The White Stripes’third studio outing, White Blood Cells, is a complicated affair. Like many turn-of-the-century artworks, much of its content springs from a struggle with upheaval and transformation. In the time leading up to its release, the White Stripes were very much a band with one foot in the past and the other stepping toward the future. Lead singer and songwriter Jack White says he decided the duo would stagnate if it stayed strictly in its established blues/punk neighborhood. So, he and drummer Meg White threw out their twelve-bar playbook and came up with a messy cocktail of quirky garage-band rock, spaghetti western-style ballads, heavy-metal fuzz, whimsical folk, and low-fi experimentation. While the record lacks the musical cohesiveness of its predecessor (De Stijl) and doesn’t possess the wild-eyed idealism of the band’s self-titled debut, the White Stripes probably wouldn’t have been able to make the giant leap forward that remains Elephant if not for the risk taking on White Blood Cells.
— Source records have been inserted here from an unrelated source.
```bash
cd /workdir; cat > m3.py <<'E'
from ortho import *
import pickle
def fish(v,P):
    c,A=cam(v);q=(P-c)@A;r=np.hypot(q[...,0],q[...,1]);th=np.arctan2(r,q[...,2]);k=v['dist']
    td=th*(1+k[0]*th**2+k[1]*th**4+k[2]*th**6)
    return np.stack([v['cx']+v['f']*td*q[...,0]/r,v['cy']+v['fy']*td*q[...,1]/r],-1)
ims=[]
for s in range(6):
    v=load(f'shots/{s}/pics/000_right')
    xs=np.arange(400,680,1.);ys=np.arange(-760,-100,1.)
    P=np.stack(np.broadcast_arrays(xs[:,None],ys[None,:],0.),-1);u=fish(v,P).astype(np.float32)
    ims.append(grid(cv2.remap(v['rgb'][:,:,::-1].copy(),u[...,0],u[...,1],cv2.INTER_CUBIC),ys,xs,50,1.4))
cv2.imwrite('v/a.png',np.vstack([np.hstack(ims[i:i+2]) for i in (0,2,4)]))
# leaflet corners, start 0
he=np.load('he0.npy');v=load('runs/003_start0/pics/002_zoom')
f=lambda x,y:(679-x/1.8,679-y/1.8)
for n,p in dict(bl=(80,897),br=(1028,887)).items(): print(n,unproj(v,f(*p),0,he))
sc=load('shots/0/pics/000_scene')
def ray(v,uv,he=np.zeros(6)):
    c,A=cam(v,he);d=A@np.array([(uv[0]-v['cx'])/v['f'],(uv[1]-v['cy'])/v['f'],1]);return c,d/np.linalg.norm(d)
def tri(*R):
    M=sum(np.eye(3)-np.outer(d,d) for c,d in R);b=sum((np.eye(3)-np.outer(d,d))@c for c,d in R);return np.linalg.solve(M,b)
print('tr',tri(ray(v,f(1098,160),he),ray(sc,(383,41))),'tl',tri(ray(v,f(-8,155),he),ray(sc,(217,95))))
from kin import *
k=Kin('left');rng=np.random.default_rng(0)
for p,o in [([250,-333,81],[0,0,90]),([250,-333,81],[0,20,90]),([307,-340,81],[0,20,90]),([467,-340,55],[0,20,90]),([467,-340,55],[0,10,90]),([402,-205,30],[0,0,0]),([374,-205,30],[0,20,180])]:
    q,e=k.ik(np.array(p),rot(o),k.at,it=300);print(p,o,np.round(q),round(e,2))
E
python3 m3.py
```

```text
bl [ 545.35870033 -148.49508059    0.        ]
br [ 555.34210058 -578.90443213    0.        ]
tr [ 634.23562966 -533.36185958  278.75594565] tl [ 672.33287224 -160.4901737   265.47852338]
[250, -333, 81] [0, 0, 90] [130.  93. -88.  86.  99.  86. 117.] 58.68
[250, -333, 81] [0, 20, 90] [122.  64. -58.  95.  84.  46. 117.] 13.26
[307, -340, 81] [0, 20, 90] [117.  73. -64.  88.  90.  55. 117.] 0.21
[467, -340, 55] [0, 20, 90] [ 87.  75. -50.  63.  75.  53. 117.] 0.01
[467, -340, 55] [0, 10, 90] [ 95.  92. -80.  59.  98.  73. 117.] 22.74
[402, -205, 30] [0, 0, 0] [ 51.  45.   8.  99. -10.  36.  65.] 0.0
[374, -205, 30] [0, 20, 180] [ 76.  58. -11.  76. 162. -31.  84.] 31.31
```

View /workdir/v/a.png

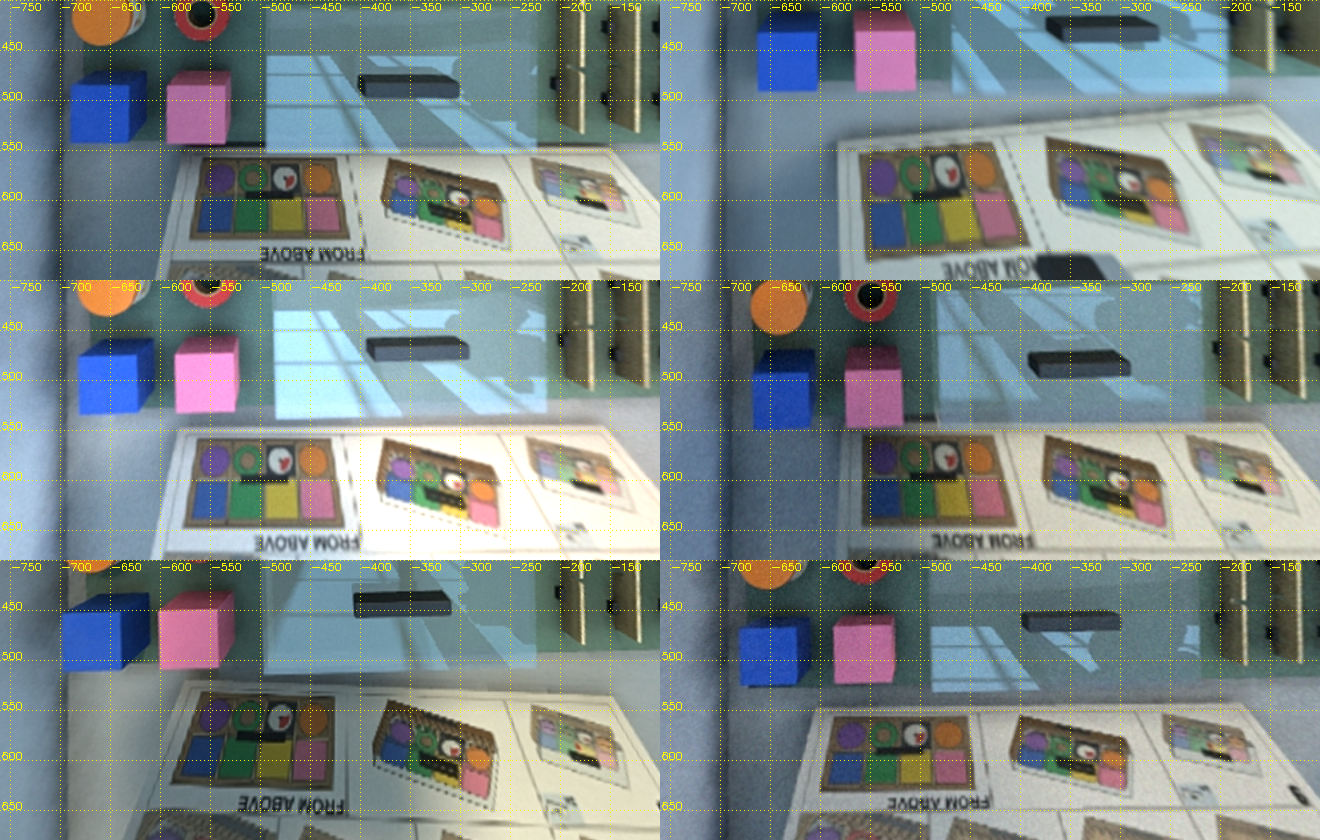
When the recording sessions commenced at Doug Easley and Davis McCain’s studios in Memphis, the Whites were dealing with the expectations that came with being branded “the next big thing” in rock. Nothing captures the sessions’ mood better than the album’s 50-second homily “Little Room” on which Jack White rambles: “Well, you’re in your little room/And you’re working on something good/But if it’s really good/You’re gonna need a bigger room/And when you’re in the bigger room/You might not know what to do/You might have to think of how you started/Sitting in your little room.”
Such friction with the pressures of impending fame dominates White Blood Cells, all the way from its cover photo of pesky photographers surrounding the band to cuts like “I Think I Smell a Rat,” written as a response to petty backbiting. The record’s dark vibe is momentarily brightened with the innocently sweet acoustic ditty “We’re Going to be Friends” and infectious “Fell in Love with a Girl.” White Blood Cells captures a band forcing itself to grow, a process that can be ugly but seldom turns boring.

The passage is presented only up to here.